Previous studies have demonstrated that miRs are stably expressed in various bodily fluids, and their unique expression patterns can serve as fingerprints of various diseases, including AD (25). The CSF is in direct contact with the extracellular space of the brain and can reflect biochemical changes that occur in the latter. The CSF is therefore the optimal source of AD biomarkers. CSF, however, is not an appropriate sample for screening and routine testing due to its invasive process of sample collection. From this perspective, blood based biomarkers for AD screening and routine testing would be more suitable (26). Circulating miRs can derive from many sources, including cell death and lysed cells, which are passive secretions, as well as active secretion from cells by exosomes and microvesicles. Although endogenous plasma miRNAs exist in a form that is resistant to plasma RNase activity and other conditions such as extreme pH, the exosomes may provide additional protection, which allows data to be obtained that reflects the accurate expression level of miR actively secreted from cells. The miRs can also be transported by other carriers such as high and low density lipoprotein, both of which are highly abundant in plasma and cannot be generated by brain (27). The total small RNAs isolated from body fluid may contain more non-brain-derived miRs than that from exosomes. Furthermore, exosomes are actively secreted from cells, which can help to eliminate the interference from passively secreted miRs.
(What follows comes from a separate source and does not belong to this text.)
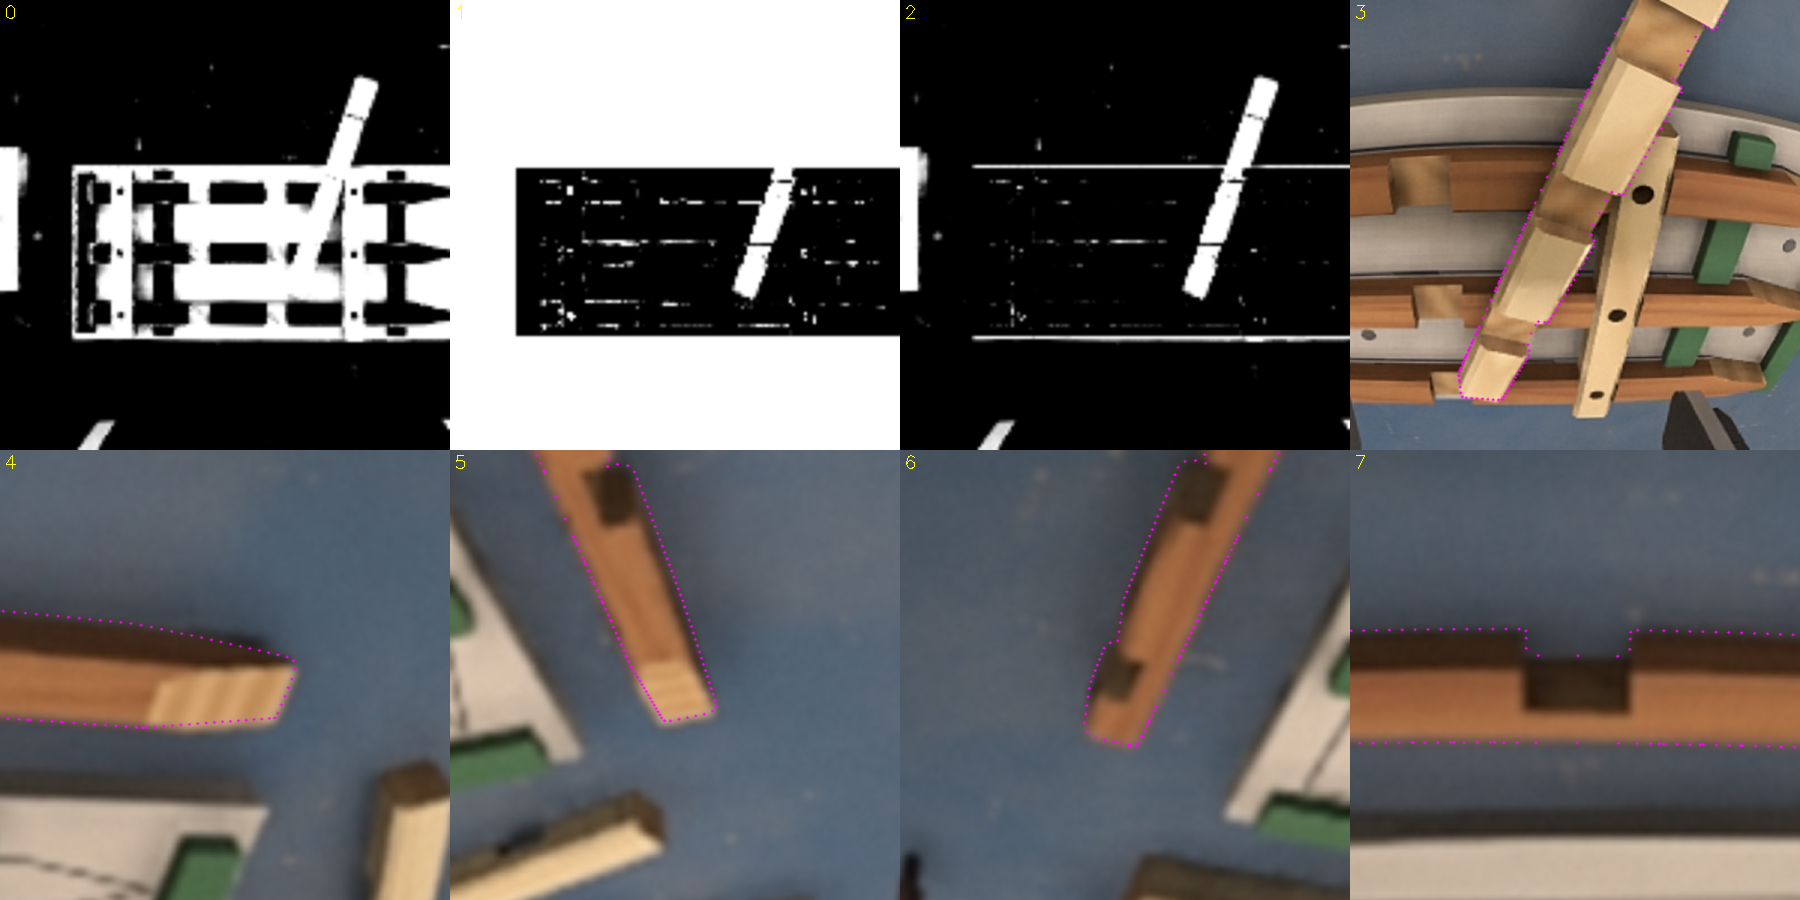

APP/PS-1 double-transgenic mice contained insoluble amyloid peptides at the age of 6–9 months, concomitant with the formation of amyloid plaques (28). In the present study, it was shown that the level of miR-193b was decreased in the hippocampi of 3 month transgenic mice, which suggested that the change of miR-193b is earlier than the formation of amyloid plaques. The detection of exosomal miR-193b in the CSF-like fluid and plasma of 3, 6 and 9 month transgenic mice demonstrated that exosomal miR-193b was a potential AD biomarker, especially for the earlier stages of the disease. This conjecture was further confirmed by clinical detection, which showed that exosomal miR-193b levels in patients with MCI were higher as compared with the control group and lower as compared with the CSF and plasma samples from patients in the DAT group. Although exosomes can be released by numerous organs, the expression of miR-193b in the exosomes from CSF was ~73% of the endogenous control, which indicated that it was abundant, and the exosomal miR-193b levels in the CSF were correlated. Furthermore, exosome-mediated secretion pathways exist in the blood brain barrier (29,30). It is hypothesized that decreased secretion of exosomal miR-193b may lead to the decreased level of exosomal miR-193b in the plasma.
In conclusion, these findings showed that miR-193b may function in the development of AD and exosomal miR-193b has potential as a novel, noninvasive blood-based biomarkers of patients with MCI and DAT.